Bu maçın yıldızı 22 sayı - 6 ribauntla Ermal Kuqo oldu. Her ne kadar ribauntlara yansımasa da pota altında zayıf olan rakibimize karşı çok iyi üstünlük kurdu.

Joshua Shipp bu maçta da 6 sayı - 8 ribaunt - 4 asist - 5 top çalmayla hem hücuma hem savunmaya katkı verdi. All-around bir performans sayılabilir.

Son olarak Haluk Yıldırım'a özel bir yer açmak gerekir. Sezon başında transferine karşı çıkan bir insan olarak son dönemde göstermiş olduğu performans karşısında önünde saygıyla eğiliyorum. Bu maçta da gönderdiği üç adet üç sayılık atışı da sayıya çevirmesi bizim açımızdan önemliydi.

İstatistikler:



Takımımızın performansı ister istemez onlardan büyük başarılar beklememize sebep oluyor fakat ayaklarımızın biraz yere basması lazım.

Oktay Hoca'nın ısrarla vurgulamaya çalıştığı konuyu hatırlatalım: "Bu sezon güzel basketbol oynamak istiyoruz." Kısacası hocamız, teknik ekip, oyuncularımız ve şube yöneticileri başarıdan ziyade sistemin oturmasına önem veriyorlar. Bu süreç içerisinde iniş-çıkışlar yaşamamız oldukça doğal. Yapmamız gereken takımımızın oynadığı basketboldan keyif aldığını görmek, onlardan keyif almak ve avuçlarımız patlayana kadar onları alkışlamak.
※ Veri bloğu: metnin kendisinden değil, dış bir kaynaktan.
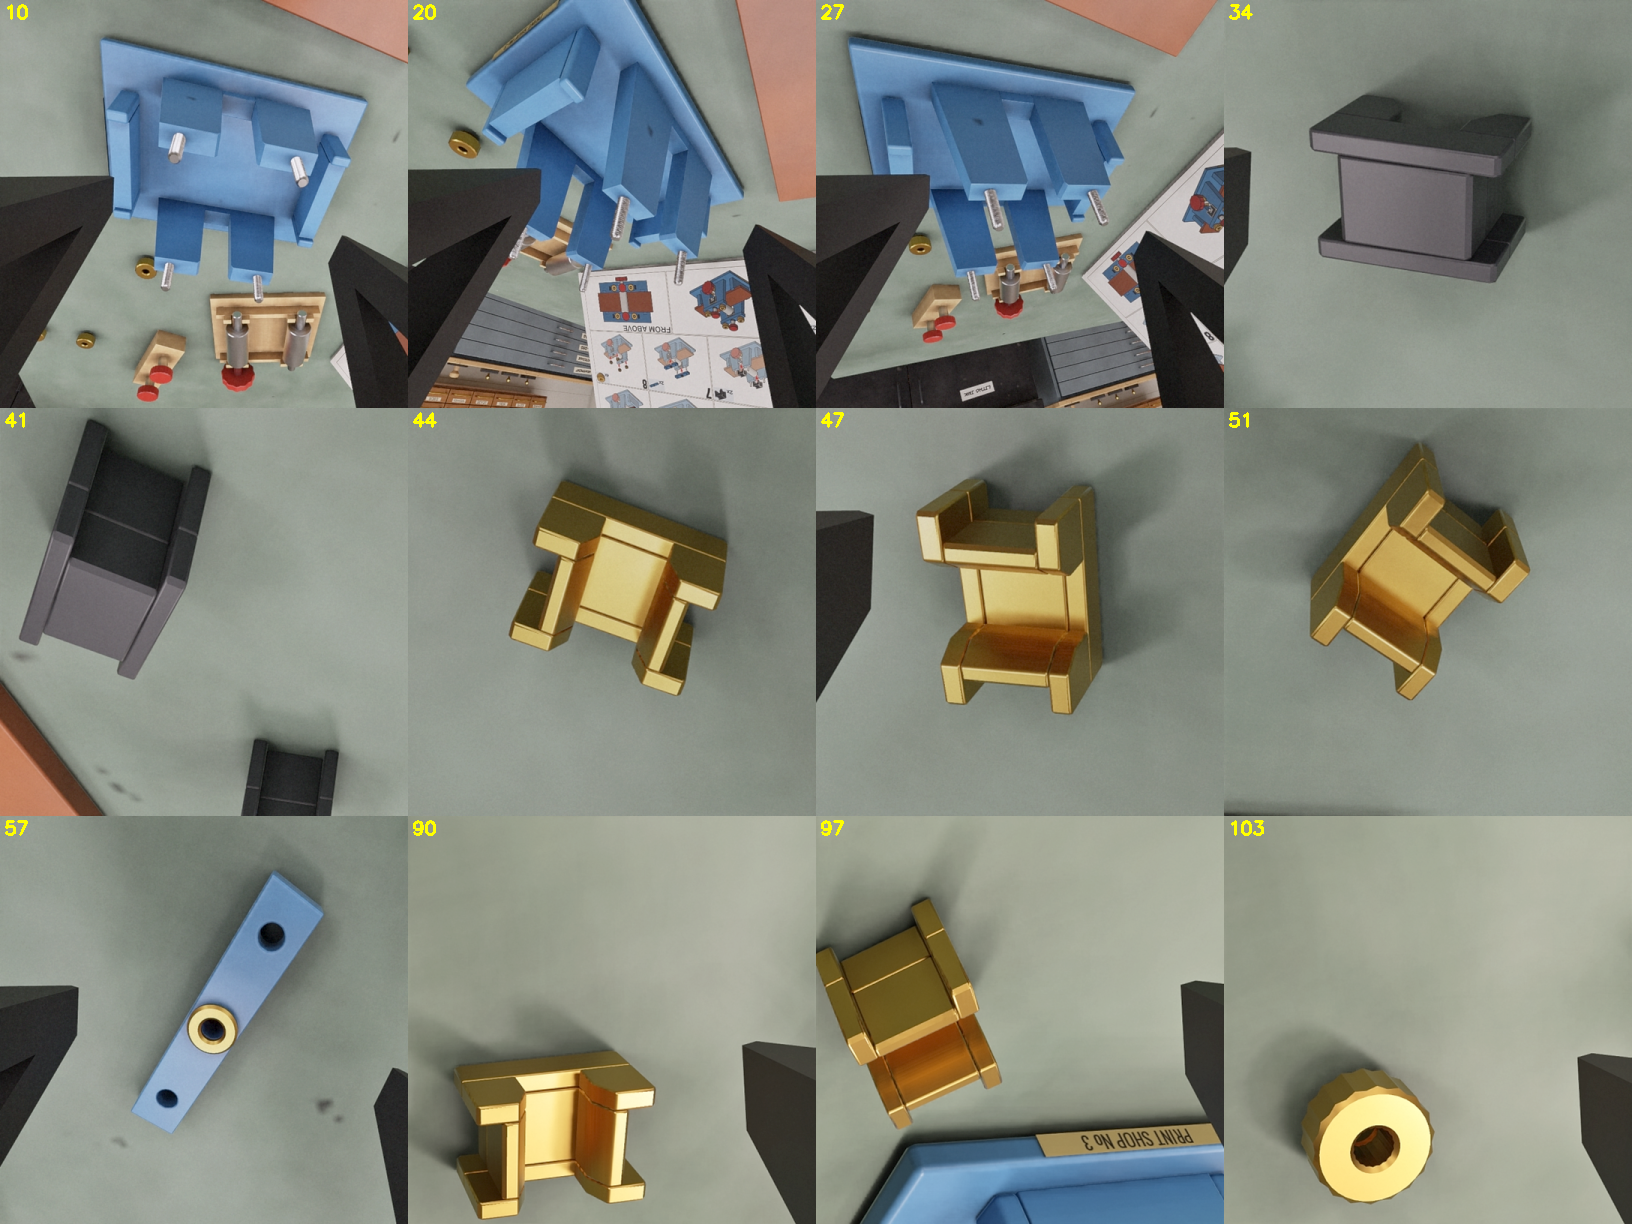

Bu sezon gelecek başarı pastanın kreması olacaktır.

Başarıyı pastanın kendisi olarak görmek istiyorsak en azından bu sezon sonuna kadar bekleyip, yeni sezonda uygun şartlarda bu isteğimizi dile getirmemiz gerekiyor.

Hüseyin kardeşim ya da ben Olin Edirne maçı öncesi mutlaka bir yazı hazırlarız fakat takımımız için önemli bir psikolojik test olduğunu söylemek gerekir zira bizim kadar kaliteli kadroları olmasa da rakipleri için sinir bozucu bir takım haline dönüşebiliyorlar. Detayları Olin Edirne değerlendirmesine saklayalım.

Lütfen Olin Edirne maçında Aslanlarımızı yalnız bırakmayalım. Onlar bu desteği hakediyorlar.